小森陽一氏が語る『大怪獣のうた』とウルトラQの魅力【コモリプロジェクト】
2024.07.22 コモリプロジェクトHP
Youichi Komori Official Web(y-komori.net)
皆さん、こんにちは。コモリプロジェクト代表の小森です。梅雨の季節に入ってきましたね。じめじめ、じとじと。キット作りには不向きな時期ですが、そこはホビー熱をガンガンに燃え上がらせて乗り切りましょう。
さて、皆さんは『大怪獣のうた』という曲をご存知でしょうか。発表は1966年、作詞/東京一(これ、円谷一さんのペンネームなんですよね)、作曲/宮内国郎、みすず児童合唱団が歌っています。僕は1967年生まれですから本放送には乗り遅れた世代、いわゆる第二次怪獣ブームの側です。よって『ウルトラQ』を見たのはもちろん何度目かの再放送であり、確か小学校の四年生か五年生の頃だったと思います。それまでは怪獣図鑑とレコードが乾いた心の支えでありました。『大怪獣のうた』が収録されていたソノカラーレコード(ゴメスの絵が描いてある)を繰り返し聞いて、脳内でさまざまなシーンを描いていたものです。だってですよ、歌詞の中にビルの谷間に何かが響いたり、夜のハイウェイで何かが叫んだりというフレーズがあるんです。そりゃもう(どんな音がしてるんだろう……)とか、(どんな奴が叫んでいるんだろう……)って思うじゃないですか。
夢の中までモウソウが渦巻いておりました。
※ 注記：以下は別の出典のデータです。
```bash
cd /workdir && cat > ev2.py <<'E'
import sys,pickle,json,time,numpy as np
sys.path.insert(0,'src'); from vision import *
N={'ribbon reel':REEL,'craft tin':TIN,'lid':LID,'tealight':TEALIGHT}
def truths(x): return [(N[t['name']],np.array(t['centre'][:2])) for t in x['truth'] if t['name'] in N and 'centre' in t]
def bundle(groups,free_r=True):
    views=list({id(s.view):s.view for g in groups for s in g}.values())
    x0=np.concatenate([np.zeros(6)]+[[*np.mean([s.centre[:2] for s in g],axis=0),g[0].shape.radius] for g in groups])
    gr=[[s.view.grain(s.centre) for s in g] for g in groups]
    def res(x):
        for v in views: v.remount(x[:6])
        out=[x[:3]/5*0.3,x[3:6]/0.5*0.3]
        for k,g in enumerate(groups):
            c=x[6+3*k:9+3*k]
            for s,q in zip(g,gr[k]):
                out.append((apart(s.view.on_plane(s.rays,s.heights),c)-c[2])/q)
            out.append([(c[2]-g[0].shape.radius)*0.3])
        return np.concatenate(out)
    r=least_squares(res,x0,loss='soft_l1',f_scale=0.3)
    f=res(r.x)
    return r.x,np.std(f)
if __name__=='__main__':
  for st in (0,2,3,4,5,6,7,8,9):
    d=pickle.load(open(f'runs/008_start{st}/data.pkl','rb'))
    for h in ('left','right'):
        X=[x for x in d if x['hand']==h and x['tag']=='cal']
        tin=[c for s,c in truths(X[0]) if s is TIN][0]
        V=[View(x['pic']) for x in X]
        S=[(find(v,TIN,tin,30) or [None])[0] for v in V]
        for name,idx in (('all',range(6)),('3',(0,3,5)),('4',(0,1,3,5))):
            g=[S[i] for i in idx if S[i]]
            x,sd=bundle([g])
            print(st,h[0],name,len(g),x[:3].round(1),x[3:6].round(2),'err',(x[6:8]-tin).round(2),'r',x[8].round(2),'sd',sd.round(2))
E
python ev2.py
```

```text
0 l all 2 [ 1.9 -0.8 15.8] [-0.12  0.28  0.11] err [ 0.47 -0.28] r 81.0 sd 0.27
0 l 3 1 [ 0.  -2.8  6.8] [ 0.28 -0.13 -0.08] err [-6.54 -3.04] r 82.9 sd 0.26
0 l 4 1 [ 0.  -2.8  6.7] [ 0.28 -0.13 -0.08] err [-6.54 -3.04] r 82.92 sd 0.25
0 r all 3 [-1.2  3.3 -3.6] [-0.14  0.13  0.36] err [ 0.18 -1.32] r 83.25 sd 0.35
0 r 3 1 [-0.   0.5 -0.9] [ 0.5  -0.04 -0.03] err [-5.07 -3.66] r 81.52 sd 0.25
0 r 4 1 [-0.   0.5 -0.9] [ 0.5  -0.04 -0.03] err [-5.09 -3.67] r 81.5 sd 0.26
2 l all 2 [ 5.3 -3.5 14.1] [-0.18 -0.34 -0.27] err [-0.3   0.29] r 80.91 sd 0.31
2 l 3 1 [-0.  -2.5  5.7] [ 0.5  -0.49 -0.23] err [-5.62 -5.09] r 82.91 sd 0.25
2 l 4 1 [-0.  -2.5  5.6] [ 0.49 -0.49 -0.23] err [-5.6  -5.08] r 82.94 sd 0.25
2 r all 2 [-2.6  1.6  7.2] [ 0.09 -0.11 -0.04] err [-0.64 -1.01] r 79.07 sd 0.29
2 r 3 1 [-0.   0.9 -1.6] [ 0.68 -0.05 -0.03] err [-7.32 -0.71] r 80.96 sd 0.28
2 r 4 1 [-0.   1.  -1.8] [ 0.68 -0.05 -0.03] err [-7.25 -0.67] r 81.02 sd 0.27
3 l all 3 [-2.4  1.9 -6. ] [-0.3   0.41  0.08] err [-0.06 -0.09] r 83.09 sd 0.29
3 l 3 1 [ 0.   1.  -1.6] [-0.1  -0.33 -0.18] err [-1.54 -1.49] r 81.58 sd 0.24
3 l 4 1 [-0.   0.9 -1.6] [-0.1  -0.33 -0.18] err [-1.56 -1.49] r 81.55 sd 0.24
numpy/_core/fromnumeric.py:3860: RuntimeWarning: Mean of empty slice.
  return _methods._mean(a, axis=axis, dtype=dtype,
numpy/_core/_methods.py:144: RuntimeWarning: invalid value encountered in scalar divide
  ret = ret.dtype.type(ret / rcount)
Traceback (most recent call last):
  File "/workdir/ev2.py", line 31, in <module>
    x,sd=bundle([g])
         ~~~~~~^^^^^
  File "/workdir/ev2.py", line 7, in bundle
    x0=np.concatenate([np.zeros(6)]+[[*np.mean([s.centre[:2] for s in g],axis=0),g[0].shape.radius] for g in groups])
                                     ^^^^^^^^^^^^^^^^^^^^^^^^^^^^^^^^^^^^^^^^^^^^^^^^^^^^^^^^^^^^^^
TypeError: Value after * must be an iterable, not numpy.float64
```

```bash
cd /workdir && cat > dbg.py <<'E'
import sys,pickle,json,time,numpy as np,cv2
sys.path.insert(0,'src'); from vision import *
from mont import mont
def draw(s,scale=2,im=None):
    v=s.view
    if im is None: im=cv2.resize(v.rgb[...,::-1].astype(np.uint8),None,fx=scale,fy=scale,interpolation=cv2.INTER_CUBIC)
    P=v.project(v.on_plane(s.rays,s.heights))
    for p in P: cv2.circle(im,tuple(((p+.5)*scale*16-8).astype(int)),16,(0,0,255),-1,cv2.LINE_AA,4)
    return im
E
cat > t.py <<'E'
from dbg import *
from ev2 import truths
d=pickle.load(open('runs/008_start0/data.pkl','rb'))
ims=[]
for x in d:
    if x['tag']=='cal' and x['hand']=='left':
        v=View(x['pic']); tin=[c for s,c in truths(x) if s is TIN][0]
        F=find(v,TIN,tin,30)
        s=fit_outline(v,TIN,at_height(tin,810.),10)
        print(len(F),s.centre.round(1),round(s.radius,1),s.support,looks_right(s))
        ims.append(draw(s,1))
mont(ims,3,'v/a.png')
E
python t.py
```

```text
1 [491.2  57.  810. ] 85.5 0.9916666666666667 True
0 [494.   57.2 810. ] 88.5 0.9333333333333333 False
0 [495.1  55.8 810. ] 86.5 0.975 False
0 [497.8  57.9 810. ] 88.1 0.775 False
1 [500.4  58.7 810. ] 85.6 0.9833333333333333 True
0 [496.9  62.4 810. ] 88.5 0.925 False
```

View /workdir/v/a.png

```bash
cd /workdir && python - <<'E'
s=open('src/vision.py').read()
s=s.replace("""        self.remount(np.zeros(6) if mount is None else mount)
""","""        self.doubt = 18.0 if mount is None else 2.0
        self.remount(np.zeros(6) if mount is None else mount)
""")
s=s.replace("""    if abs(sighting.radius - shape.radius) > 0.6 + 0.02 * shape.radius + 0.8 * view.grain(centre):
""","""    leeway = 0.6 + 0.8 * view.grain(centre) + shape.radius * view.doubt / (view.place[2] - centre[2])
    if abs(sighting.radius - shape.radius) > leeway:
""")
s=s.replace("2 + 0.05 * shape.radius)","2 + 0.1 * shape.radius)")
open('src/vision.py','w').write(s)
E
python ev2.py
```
結果的にこの歌は主題歌でもなければ挿入歌でもなくイメージソングだったわけですが、果たした役割はとんでもなく大きく、以来、僕の中で『ウルトラQ』の怪獣たちは必ずやこの歌とともにやって来るようになりました。ペギラ、パゴス、ゴルゴスにトドラ。近頃ではボークスの名作、オリエントヒローシリーズで復刻されたケムール人にカネゴンまで、必ずこの歌を聞いて気持ちを高めながら製作に励みました。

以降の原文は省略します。